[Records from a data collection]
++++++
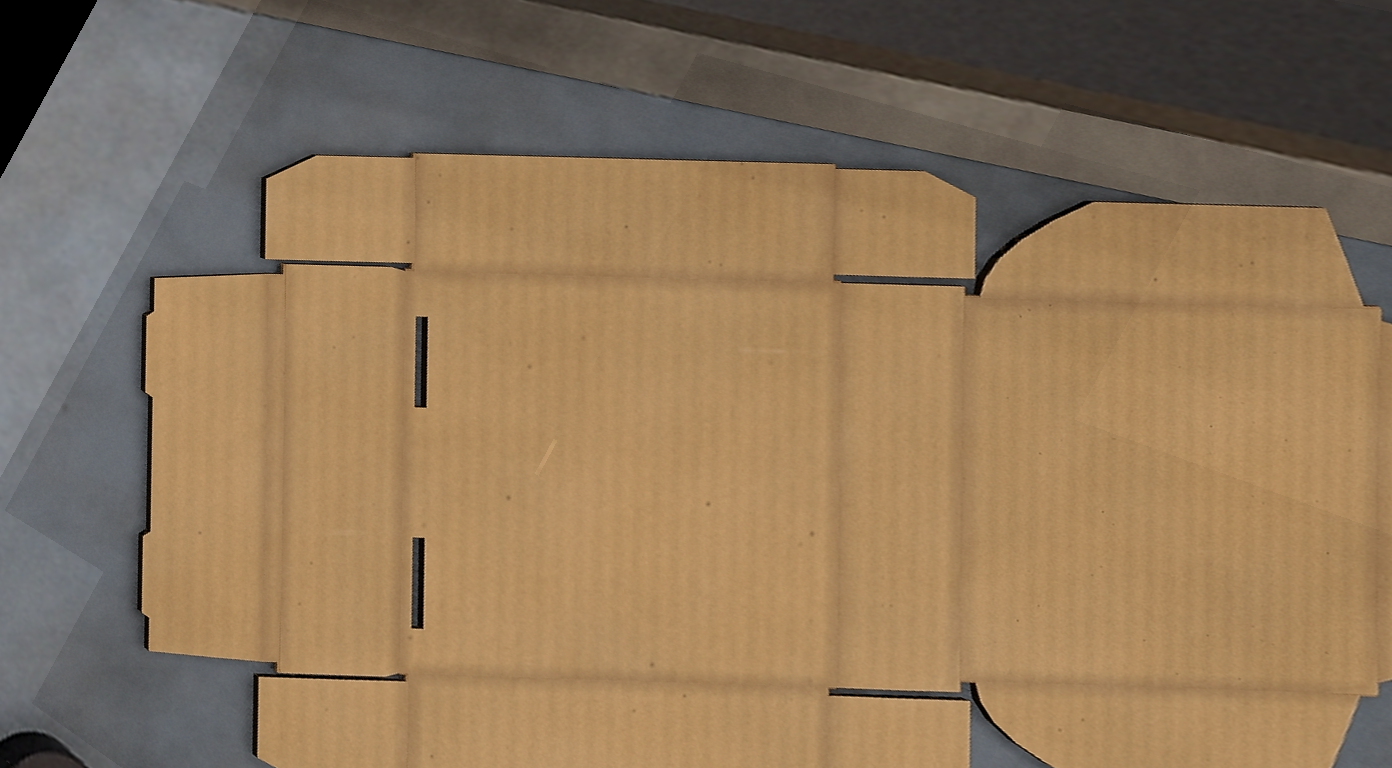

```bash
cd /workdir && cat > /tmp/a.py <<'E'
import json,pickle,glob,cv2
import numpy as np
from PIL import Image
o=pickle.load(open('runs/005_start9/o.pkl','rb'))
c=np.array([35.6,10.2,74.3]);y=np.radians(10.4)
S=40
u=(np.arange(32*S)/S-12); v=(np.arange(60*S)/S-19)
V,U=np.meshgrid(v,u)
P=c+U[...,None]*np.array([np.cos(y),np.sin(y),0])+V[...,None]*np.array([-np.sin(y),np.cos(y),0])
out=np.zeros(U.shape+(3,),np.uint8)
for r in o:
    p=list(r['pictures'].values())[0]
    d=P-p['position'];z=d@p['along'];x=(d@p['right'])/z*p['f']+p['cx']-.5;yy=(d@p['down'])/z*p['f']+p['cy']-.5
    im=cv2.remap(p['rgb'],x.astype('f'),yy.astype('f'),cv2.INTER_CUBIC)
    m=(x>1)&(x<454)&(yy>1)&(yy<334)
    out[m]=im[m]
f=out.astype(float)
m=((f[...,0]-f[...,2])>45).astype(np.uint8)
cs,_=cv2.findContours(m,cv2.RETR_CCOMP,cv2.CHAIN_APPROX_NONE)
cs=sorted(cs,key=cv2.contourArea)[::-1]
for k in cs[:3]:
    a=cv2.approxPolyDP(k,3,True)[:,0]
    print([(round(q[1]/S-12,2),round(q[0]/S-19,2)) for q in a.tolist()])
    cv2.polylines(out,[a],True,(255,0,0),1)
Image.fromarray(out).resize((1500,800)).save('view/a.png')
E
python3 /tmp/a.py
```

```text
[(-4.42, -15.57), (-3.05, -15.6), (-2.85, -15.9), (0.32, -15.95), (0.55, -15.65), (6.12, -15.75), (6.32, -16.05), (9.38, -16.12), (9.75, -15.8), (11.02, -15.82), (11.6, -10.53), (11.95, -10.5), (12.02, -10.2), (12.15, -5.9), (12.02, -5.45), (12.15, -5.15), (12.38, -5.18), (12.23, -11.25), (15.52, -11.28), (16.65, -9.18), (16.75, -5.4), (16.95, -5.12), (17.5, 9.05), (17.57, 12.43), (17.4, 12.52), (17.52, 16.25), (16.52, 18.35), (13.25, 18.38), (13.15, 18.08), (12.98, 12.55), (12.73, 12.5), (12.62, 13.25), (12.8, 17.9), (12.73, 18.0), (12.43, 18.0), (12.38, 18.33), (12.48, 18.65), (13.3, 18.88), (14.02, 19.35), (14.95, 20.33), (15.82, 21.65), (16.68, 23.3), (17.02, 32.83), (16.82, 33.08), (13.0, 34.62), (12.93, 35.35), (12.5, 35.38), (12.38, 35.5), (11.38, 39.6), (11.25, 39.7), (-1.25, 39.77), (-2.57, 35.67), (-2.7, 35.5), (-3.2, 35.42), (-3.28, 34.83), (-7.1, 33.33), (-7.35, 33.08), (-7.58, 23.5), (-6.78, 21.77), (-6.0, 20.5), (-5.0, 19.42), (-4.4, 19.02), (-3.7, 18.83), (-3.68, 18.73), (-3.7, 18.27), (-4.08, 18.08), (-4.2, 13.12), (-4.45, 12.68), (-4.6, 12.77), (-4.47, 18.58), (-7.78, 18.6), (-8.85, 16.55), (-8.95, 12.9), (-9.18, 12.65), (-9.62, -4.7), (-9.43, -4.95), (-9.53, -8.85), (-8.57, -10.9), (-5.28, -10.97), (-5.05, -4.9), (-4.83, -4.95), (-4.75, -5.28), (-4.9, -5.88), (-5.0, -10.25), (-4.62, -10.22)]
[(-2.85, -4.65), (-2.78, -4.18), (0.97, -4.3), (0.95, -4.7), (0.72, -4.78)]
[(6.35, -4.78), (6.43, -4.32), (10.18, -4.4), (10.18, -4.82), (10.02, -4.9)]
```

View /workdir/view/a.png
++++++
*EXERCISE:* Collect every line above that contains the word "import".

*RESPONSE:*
import json,pickle,glob,cv2
import numpy as np
from PIL import Image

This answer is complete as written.